The Afghan problem can’t be addressed, let alone solved, by force. Nor can it be solved through negotiations between the Afghan government and the Taliban. The conflict, after all, is not between two distinct segments of the population. Negotiation is an appropriate strategy when there is indeed a two-party conflict—as in a civil war—and both sides have support among different factions of the population. But neither the government nor the Taliban has much popular support. The problem is not the presence of the Taliban; it’s the absence of good governance. Negotiation and force are not just unproductive strategies; they are strategies addressing the wrong problem.
During my 3 ½ years spent in Afghanistan working as a contractor for the UN Development Program and with the U.S. Agency for International Development, I heard the figure 10% for the proportion of the population actually supporting the extremist social views of the Taliban. From my contact with Afghan citizens – as well as my work with the judiciary, district officials, and provincial representatives of the line ministries – , I’d second this assessment. The Taliban are not a group with an independent constituency among the population. They are the beneficiaries of governance failure, a symptom of the problem, not its cause.
By supporting negotiations, we would be awarding the extremists a victory that they could not otherwise win. Why legitimize something that is opposed by 90% of the population? The Karzai government is similarly interested in negotiations; Western support for the idea anoints the corrupt central government as a legitimate party to negotiation. Again, the interests of the vast majority of the Afghan population are ignored.
Neither would negotiation serve U.S. interests in the long run. A Western-sponsored division of the spoils between the corrupt central government and the vicious Taliban does nothing to resolve the underlying governance problems that the average Afghan struggles against. When neither government nor Taliban has much popular support, a deal between the two would only set the stage for a new blow-up a year or two down the road—when the United States would have less credibility, many fewer options, and less public support for intervention.
It’s the Governance, Stupid
Governance really does matter, and the key is accountability to local citizens. Afghanistan has a highly centralized governance structure. The Afghan president appoints all governors, district officials, and mayors, and he can dismiss or transfer them on a whim. Last year, in a lecture at American University in Kabul, an Afghan-American professor identified this extreme centralization as the root problem in Afghanistan. He said Afghans aren’t citizens; they are subjects. This drew wild applause from the Afghan audience.
This centralized structure fosters corruption. All the incentives are perverse. Would-be appointees and employees may have to pay (in cash or other services) to obtain their positions. They expect to recoup their investment by extracting bribes and fees from the hapless citizens. Governmental employees have an open-ended profit-making opportunity, and citizens are without recourse. Americans with a corrupt or incompetent mayor can vote him out—and the threat acts as a check on behavior between elections. Afghans have no such option.

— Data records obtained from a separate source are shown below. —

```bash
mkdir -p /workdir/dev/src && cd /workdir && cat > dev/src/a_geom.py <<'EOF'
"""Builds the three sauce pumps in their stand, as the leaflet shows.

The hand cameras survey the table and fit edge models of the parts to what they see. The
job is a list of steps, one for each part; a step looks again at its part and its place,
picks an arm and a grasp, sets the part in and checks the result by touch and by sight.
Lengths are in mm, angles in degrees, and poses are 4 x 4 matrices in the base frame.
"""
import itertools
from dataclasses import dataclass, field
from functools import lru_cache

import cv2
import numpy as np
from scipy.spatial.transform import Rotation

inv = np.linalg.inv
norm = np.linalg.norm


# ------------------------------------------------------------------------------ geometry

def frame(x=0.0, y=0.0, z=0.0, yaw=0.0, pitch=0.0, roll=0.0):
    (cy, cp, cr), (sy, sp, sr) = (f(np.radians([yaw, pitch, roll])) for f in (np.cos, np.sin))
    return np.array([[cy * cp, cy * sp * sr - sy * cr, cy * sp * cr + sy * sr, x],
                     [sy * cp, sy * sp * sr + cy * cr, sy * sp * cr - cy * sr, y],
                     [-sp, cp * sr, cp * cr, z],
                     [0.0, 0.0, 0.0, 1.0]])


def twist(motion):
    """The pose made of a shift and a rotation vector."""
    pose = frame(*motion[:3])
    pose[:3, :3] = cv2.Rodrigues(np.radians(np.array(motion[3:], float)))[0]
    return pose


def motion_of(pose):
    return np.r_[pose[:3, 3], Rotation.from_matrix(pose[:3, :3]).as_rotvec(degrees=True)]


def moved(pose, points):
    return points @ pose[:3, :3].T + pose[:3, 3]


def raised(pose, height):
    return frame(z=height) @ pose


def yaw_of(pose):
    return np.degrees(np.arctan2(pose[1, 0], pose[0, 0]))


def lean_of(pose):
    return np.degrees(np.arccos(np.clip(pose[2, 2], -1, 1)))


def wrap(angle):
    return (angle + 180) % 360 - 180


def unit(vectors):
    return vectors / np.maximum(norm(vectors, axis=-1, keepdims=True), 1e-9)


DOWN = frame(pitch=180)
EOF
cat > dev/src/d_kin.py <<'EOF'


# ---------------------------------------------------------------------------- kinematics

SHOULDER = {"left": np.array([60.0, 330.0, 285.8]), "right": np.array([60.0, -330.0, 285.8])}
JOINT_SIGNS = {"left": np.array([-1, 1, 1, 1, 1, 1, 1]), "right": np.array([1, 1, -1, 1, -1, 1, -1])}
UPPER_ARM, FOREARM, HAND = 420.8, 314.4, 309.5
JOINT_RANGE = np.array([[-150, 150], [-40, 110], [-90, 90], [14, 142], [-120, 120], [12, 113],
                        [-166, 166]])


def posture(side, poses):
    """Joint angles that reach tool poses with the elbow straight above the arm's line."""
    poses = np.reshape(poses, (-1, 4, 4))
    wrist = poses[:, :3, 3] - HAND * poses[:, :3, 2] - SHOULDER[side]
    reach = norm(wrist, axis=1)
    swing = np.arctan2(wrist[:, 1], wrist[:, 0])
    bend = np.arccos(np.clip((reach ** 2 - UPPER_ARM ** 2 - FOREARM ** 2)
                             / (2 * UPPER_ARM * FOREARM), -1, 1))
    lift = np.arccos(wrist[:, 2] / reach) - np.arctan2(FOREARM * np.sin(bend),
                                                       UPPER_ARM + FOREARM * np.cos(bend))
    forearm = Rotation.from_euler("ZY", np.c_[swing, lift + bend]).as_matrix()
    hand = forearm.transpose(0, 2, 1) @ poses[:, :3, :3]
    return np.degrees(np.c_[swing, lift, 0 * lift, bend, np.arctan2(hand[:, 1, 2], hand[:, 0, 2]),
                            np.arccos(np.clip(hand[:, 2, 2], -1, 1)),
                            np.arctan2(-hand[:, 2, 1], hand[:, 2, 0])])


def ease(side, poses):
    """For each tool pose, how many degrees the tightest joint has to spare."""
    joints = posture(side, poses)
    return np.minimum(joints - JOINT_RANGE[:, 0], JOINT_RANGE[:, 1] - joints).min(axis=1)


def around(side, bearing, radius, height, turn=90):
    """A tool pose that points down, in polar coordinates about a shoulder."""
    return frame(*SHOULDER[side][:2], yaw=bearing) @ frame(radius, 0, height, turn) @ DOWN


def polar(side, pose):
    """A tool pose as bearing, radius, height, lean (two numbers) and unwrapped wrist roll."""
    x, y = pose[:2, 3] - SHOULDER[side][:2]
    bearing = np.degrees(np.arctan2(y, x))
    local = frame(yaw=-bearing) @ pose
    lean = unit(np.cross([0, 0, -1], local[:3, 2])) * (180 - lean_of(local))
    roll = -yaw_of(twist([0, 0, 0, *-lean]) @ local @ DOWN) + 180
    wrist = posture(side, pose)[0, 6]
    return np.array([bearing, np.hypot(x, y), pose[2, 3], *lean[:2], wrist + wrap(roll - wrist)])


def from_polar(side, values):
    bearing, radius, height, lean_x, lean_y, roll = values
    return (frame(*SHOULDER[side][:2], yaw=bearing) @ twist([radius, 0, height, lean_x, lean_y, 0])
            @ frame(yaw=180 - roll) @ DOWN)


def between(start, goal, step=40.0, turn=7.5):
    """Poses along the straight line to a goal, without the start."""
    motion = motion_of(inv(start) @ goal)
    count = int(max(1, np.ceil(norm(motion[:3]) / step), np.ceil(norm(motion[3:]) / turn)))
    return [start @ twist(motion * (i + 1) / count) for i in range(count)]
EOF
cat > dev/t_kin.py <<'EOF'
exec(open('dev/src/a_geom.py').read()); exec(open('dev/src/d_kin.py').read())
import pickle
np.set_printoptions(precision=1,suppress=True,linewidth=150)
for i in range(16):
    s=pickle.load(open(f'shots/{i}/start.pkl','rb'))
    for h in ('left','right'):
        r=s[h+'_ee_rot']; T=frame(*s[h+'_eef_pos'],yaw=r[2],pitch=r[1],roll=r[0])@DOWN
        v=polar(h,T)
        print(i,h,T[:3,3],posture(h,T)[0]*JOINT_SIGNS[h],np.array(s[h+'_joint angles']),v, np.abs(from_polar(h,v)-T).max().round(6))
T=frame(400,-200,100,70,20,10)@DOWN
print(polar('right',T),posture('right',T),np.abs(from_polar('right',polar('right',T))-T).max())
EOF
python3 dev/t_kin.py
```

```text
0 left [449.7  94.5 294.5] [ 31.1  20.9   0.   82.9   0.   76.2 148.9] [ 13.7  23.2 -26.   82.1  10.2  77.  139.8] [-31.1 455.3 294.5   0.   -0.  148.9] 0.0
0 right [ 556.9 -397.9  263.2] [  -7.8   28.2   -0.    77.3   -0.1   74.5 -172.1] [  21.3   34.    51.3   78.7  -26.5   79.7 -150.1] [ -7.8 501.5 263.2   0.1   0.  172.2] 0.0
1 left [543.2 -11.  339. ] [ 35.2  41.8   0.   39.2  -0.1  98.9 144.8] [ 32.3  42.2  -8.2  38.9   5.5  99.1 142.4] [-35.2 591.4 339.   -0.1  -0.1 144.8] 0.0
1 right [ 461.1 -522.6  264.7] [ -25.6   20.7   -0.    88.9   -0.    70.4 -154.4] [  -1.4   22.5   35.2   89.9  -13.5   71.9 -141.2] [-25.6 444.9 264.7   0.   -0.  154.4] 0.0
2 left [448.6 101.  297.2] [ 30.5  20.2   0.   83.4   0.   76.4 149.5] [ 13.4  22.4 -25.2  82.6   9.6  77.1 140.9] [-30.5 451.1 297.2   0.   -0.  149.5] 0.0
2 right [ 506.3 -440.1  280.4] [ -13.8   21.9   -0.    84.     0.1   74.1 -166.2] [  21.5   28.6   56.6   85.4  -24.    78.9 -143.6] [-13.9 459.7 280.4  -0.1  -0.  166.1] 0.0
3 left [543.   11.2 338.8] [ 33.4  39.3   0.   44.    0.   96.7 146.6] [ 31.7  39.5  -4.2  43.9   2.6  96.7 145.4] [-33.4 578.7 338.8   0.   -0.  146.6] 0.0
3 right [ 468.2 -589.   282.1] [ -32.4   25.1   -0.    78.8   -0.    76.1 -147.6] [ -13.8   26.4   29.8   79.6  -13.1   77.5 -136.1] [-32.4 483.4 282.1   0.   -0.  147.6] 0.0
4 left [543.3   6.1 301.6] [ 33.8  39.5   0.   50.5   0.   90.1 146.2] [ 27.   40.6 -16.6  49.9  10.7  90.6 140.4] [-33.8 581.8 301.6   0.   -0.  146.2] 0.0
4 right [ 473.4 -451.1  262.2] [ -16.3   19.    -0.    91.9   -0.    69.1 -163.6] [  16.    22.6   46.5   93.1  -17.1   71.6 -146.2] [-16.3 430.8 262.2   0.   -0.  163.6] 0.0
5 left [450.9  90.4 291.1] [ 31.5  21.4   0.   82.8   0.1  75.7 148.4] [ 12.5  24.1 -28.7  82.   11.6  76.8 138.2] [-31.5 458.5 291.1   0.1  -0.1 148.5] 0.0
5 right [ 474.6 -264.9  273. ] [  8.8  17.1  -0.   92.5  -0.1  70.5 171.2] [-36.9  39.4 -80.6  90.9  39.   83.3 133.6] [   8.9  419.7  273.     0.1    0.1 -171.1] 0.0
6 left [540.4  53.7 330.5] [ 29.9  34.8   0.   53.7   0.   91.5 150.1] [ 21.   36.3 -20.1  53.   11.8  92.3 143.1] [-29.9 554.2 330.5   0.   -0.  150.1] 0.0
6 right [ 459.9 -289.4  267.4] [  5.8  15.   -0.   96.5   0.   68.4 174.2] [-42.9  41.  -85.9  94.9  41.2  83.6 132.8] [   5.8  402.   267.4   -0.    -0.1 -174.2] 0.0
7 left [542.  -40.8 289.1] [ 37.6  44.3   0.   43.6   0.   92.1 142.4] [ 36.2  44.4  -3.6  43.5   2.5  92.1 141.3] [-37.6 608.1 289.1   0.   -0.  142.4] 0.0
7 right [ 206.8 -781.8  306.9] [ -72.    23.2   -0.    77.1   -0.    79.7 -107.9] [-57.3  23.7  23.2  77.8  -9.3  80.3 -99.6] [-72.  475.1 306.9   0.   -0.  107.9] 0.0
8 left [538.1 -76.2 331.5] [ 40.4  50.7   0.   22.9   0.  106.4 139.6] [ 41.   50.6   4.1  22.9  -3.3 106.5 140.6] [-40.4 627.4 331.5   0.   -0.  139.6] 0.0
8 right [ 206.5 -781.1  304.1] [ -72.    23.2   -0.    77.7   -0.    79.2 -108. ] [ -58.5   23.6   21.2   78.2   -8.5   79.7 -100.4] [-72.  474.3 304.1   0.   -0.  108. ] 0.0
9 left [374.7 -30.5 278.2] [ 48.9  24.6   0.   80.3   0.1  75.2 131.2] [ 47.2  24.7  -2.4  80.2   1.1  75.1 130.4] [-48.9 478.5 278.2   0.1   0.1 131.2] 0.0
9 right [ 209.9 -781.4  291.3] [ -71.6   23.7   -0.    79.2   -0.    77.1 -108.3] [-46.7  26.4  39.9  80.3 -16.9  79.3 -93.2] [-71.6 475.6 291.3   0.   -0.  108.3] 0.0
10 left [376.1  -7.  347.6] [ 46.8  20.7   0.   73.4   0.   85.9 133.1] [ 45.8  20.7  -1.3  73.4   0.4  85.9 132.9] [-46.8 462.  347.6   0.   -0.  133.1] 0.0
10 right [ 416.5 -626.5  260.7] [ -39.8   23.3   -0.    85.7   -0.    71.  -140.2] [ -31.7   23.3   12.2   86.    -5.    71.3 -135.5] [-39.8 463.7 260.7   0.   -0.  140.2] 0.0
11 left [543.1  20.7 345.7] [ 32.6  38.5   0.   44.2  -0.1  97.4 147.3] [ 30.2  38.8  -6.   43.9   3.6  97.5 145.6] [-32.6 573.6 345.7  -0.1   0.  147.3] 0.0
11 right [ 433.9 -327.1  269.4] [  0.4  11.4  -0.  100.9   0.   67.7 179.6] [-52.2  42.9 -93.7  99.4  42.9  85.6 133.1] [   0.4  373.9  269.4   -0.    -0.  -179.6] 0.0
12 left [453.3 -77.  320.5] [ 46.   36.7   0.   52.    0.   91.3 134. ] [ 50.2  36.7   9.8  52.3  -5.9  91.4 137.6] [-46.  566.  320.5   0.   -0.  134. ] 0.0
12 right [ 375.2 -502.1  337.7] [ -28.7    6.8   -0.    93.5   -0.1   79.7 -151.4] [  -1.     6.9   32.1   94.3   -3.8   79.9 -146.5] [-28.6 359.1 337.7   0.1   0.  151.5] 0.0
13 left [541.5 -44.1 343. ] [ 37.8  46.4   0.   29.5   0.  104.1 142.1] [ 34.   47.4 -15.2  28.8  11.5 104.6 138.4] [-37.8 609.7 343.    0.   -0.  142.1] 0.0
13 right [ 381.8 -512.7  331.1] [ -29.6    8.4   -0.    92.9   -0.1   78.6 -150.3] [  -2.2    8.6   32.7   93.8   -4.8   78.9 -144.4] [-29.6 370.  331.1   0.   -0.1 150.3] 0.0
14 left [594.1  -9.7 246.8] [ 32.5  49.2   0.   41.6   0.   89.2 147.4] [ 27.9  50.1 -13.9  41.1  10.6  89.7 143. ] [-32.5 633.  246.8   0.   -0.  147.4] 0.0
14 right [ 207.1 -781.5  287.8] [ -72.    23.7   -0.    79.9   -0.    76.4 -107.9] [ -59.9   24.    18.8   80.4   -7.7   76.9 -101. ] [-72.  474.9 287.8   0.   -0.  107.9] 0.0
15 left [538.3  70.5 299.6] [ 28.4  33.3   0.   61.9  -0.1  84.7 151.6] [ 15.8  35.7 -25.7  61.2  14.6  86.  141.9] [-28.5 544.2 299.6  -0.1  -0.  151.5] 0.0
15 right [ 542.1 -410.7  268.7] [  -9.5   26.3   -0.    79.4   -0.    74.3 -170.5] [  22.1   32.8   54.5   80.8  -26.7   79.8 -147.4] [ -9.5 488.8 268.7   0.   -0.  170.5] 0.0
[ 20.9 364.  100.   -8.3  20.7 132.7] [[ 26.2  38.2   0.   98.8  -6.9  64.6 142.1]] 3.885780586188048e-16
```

It is in the interests of Afghan government officials to create and maintain convoluted requirements, e.g., for getting a business license or recording a land deed. Every signature required presents an extortion opportunity. This puts a damper on business activity. A business that has to stay under the radar can never grow. With a more business-friendly environment, economic growth would be possible, reducing incentives for young men to sign on with the Taliban for the paycheck.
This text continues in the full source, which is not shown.